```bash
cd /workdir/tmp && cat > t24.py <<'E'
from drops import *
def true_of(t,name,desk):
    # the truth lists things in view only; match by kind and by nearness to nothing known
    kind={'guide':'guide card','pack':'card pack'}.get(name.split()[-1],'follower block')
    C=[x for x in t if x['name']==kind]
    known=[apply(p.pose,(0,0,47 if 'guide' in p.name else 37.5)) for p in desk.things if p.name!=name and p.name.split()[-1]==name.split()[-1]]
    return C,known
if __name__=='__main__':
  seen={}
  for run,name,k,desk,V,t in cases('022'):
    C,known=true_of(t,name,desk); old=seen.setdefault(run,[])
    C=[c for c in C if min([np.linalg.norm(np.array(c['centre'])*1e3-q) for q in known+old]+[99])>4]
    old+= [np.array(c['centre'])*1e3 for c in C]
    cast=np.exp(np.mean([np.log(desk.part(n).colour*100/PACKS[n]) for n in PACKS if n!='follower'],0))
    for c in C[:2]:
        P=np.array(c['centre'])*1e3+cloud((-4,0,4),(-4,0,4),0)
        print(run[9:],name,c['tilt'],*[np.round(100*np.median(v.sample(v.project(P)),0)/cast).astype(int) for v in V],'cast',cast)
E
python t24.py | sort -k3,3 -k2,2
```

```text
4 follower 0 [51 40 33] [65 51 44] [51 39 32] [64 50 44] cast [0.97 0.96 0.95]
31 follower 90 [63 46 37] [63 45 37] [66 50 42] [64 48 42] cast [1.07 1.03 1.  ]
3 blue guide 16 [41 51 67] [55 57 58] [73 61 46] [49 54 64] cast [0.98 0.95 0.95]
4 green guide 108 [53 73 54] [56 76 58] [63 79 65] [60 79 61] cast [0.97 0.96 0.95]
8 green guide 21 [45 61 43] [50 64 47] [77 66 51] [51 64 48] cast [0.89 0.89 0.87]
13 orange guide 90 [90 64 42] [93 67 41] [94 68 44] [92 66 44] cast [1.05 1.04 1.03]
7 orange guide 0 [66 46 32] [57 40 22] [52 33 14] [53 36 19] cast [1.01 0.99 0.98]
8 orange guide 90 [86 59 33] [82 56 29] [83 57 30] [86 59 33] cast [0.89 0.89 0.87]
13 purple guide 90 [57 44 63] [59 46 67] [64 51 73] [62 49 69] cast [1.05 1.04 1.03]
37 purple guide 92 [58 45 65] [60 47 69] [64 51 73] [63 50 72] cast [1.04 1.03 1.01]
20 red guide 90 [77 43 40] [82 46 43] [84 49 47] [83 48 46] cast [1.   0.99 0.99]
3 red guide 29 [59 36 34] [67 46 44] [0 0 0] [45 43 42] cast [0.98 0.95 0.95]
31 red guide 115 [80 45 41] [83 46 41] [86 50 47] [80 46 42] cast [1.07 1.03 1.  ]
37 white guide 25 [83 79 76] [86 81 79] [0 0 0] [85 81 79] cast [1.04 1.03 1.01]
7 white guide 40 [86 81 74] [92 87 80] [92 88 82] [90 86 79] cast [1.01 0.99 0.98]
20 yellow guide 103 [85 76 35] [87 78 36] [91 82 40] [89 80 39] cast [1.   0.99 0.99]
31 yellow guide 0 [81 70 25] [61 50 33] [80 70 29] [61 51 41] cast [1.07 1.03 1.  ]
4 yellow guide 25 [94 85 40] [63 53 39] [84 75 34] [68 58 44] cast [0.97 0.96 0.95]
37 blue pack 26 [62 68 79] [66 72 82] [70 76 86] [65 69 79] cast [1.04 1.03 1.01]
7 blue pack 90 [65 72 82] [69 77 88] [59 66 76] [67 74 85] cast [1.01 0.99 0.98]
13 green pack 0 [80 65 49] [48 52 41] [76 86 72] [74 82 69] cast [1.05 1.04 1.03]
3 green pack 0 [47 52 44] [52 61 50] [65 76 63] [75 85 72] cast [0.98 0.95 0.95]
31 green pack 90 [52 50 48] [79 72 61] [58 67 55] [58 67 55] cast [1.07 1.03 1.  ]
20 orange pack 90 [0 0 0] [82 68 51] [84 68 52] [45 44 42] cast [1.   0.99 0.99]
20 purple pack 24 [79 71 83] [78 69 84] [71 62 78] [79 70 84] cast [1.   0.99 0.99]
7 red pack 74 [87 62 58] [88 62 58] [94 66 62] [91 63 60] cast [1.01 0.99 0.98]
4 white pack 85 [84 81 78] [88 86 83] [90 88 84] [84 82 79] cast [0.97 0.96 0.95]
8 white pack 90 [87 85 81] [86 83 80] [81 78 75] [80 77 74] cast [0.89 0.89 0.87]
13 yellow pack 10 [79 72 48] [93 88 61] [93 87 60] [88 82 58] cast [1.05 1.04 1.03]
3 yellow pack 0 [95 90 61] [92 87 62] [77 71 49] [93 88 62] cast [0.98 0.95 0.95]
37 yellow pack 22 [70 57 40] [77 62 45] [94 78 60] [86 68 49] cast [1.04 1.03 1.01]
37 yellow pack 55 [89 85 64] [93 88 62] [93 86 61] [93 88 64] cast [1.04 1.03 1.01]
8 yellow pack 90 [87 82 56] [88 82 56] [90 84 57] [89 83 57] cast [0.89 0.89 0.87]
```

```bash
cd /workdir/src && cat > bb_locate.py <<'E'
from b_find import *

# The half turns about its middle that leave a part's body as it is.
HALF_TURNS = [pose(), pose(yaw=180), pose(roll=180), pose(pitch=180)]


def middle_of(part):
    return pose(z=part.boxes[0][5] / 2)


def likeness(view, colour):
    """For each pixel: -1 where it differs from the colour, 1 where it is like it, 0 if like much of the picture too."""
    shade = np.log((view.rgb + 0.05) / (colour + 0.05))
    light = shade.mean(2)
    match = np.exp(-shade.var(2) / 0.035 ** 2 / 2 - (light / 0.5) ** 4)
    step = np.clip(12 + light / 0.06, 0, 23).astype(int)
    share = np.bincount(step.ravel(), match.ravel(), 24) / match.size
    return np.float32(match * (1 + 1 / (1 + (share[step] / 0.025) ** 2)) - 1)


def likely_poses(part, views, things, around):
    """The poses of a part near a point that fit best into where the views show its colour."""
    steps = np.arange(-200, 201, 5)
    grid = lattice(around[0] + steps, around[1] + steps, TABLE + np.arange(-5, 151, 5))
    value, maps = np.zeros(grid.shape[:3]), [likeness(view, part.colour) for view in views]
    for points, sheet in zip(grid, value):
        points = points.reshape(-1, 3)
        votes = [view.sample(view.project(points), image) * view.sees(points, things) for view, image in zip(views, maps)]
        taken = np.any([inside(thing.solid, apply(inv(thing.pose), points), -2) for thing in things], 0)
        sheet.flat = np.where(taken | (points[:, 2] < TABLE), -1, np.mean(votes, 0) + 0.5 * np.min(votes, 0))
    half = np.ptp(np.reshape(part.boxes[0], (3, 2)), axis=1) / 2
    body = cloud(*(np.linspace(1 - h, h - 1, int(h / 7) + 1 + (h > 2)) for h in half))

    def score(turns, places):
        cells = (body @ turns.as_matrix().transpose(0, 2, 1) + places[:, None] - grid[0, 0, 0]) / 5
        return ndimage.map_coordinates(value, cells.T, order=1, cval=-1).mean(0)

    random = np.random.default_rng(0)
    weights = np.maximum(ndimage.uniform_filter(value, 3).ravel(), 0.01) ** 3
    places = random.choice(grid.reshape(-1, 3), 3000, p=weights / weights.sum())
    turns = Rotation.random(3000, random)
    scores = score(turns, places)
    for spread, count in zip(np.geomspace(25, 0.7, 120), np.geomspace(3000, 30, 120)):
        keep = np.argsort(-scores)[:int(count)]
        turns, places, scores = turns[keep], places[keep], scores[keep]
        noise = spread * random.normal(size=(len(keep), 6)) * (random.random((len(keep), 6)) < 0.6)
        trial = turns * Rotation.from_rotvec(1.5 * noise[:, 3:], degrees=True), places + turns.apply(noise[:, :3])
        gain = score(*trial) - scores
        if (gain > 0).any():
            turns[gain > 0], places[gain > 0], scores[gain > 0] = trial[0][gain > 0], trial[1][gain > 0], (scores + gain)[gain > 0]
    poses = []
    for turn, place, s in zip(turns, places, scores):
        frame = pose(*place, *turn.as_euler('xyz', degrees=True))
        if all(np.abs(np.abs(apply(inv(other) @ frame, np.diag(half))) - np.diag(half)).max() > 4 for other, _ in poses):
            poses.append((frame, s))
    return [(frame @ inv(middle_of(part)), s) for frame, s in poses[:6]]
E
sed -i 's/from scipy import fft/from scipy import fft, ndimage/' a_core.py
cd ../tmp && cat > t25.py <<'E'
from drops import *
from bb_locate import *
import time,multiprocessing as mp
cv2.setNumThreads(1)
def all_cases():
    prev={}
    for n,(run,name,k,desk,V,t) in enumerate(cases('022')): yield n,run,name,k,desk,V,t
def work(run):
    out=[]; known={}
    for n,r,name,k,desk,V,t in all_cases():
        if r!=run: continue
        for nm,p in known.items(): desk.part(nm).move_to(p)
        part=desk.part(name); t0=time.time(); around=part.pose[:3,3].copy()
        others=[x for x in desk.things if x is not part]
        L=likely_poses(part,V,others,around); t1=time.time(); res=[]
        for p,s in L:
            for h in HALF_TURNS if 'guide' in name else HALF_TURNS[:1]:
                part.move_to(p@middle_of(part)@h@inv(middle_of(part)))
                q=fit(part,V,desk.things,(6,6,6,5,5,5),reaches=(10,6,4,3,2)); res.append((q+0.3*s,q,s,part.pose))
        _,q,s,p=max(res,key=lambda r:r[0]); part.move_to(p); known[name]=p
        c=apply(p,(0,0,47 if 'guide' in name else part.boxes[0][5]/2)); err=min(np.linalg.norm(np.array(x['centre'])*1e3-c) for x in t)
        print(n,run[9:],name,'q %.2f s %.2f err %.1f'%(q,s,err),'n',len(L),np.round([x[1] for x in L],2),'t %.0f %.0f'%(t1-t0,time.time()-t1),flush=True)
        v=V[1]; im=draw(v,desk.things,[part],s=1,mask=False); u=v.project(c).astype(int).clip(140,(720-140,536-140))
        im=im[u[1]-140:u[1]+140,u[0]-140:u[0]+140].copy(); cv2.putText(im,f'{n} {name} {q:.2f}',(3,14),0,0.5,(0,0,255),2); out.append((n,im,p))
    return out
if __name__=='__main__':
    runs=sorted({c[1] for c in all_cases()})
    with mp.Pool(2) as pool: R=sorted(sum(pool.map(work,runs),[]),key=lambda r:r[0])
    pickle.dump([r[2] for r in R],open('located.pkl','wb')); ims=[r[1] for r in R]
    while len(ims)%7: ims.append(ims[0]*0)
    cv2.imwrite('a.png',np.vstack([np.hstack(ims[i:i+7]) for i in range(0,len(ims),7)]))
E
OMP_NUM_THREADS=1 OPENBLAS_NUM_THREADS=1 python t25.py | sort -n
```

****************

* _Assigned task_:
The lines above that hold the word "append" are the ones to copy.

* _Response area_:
            poses.append((frame, s))
                q=fit(part,V,desk.things,(6,6,6,5,5,5),reaches=(10,6,4,3,2)); res.append((q+0.3*s,q,s,part.pose))
        im=im[u[1]-140:u[1]+140,u[0]-140:u[0]+140].copy(); cv2.putText(im,f'{n} {name} {q:.2f}',(3,14),0,0.5,(0,0,255),2); out.append((n,im,p))
    while len(ims)%7: ims.append(ims[0]*0)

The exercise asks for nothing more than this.